# p-Value Calculation

In hypothesis testing, the p-value is the probability of observing an effect larger than or equal to the measured metric delta, under the assumption that the null hypothesis is true. In practice, a p-value that's lower than your pre-defined threshold is treated as evidence for there being a true effect.

The methodology used for p-value calculation depends on the number of degrees of freedom (*ν*). A two-sample z-test is appropriate for most experiments. Welch's t-test is used for smaller experiments with *ν < 100*. In both cases, the p-value depends on the metric mean and variance computed for the test and control groups.

### Two-Sample Z-Test

The z-statistic of a two-sample z-test is:

$Z = \frac{\overline X_t - \overline X_c}{\sqrt{var(\overline X_t)+ var(\overline X_c)}}$

The two-sided p-value is obtained from the standard normal cumulative distribution function:

$p-value = 2\cdot \frac{1}{\sqrt{2\pi}} \int \limits _{-\infty}^{-|Z|}{e^{-t^2/2}dt}$

### Welch's t-test

For smaller sample sizes, Welch's t-test is the preferred statistical test for lower false positive rates in cases of unequal sizes and variances. In Pulse, Welch's t-test is automatically applied when the degrees of freedom *ν < 100*.

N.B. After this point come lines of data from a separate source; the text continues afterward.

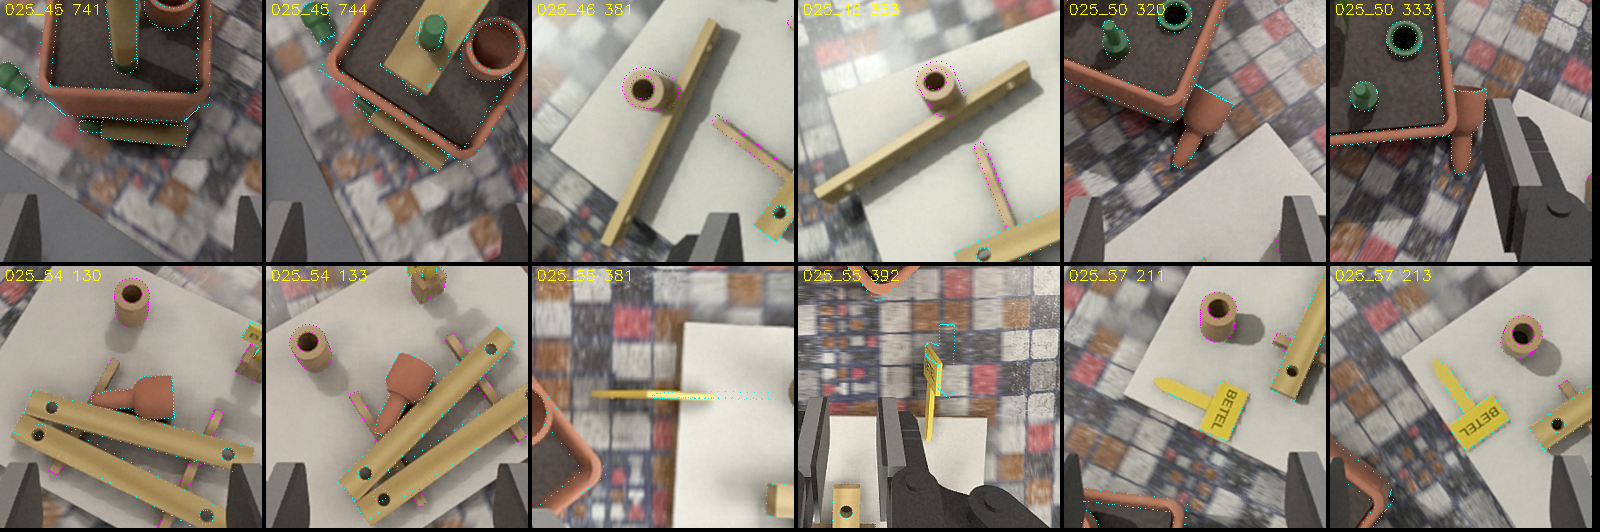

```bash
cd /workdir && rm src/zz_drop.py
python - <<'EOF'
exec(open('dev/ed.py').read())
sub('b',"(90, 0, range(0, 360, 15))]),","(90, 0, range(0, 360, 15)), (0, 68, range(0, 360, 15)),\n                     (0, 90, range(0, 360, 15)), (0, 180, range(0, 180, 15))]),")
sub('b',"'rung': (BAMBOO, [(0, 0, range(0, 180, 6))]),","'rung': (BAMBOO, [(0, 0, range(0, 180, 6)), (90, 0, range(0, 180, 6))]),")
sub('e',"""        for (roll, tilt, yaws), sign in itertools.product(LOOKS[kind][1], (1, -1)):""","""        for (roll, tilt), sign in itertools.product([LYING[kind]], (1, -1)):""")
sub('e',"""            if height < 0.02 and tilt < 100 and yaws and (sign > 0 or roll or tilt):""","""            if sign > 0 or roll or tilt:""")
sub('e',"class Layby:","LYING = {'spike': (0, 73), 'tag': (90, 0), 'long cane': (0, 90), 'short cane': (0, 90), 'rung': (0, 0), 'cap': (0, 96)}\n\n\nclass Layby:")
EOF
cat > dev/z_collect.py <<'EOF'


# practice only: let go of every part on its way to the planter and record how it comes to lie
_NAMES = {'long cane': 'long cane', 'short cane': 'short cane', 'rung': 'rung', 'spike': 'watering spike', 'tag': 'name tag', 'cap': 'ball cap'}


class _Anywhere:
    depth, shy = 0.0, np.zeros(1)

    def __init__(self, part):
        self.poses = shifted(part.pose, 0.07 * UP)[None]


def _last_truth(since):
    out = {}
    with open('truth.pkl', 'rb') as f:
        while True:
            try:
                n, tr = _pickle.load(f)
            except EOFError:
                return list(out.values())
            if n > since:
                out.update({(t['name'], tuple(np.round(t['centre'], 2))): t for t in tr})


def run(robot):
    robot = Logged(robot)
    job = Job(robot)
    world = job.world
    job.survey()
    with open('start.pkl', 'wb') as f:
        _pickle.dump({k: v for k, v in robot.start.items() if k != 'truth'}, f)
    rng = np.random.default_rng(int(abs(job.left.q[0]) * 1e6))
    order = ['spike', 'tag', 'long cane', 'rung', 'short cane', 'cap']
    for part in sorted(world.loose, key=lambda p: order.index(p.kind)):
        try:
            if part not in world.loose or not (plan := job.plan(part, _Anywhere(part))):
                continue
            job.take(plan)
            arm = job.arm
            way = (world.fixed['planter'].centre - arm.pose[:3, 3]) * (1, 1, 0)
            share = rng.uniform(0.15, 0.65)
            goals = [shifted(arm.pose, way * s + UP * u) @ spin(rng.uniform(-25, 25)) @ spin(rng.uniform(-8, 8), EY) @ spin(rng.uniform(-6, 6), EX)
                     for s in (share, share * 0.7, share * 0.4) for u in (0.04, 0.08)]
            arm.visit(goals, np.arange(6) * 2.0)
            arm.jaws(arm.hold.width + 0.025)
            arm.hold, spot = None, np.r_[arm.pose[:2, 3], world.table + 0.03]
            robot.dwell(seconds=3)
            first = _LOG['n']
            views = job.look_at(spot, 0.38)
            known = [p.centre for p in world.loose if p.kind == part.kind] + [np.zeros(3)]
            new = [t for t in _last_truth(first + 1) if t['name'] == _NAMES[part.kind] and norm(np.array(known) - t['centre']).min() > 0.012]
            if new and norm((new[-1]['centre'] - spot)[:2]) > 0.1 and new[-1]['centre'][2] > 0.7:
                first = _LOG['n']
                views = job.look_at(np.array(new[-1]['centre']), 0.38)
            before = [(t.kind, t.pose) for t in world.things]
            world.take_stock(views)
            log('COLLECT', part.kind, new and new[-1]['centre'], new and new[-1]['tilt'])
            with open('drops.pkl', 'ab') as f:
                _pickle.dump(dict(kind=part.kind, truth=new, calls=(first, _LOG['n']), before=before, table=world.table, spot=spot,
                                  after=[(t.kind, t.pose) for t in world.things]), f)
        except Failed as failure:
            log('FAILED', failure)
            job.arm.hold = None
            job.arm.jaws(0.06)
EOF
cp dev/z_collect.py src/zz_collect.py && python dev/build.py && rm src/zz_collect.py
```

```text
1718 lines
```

The t-statistic is computed in the same way as the two-sample z-statistic above. Additionally, we compute the degrees of freedom *ν* using:

$\nu = \frac{\left(var(\overline X_t) + var(\overline X_c)\right)^2}{\frac{var(\overline X_t)^2}{N_t - 1}+\frac{var(\overline X_c)^2}{N_c - 1}}$

The p-value is then obtained from the t-distribution with *ν* degrees of freedom.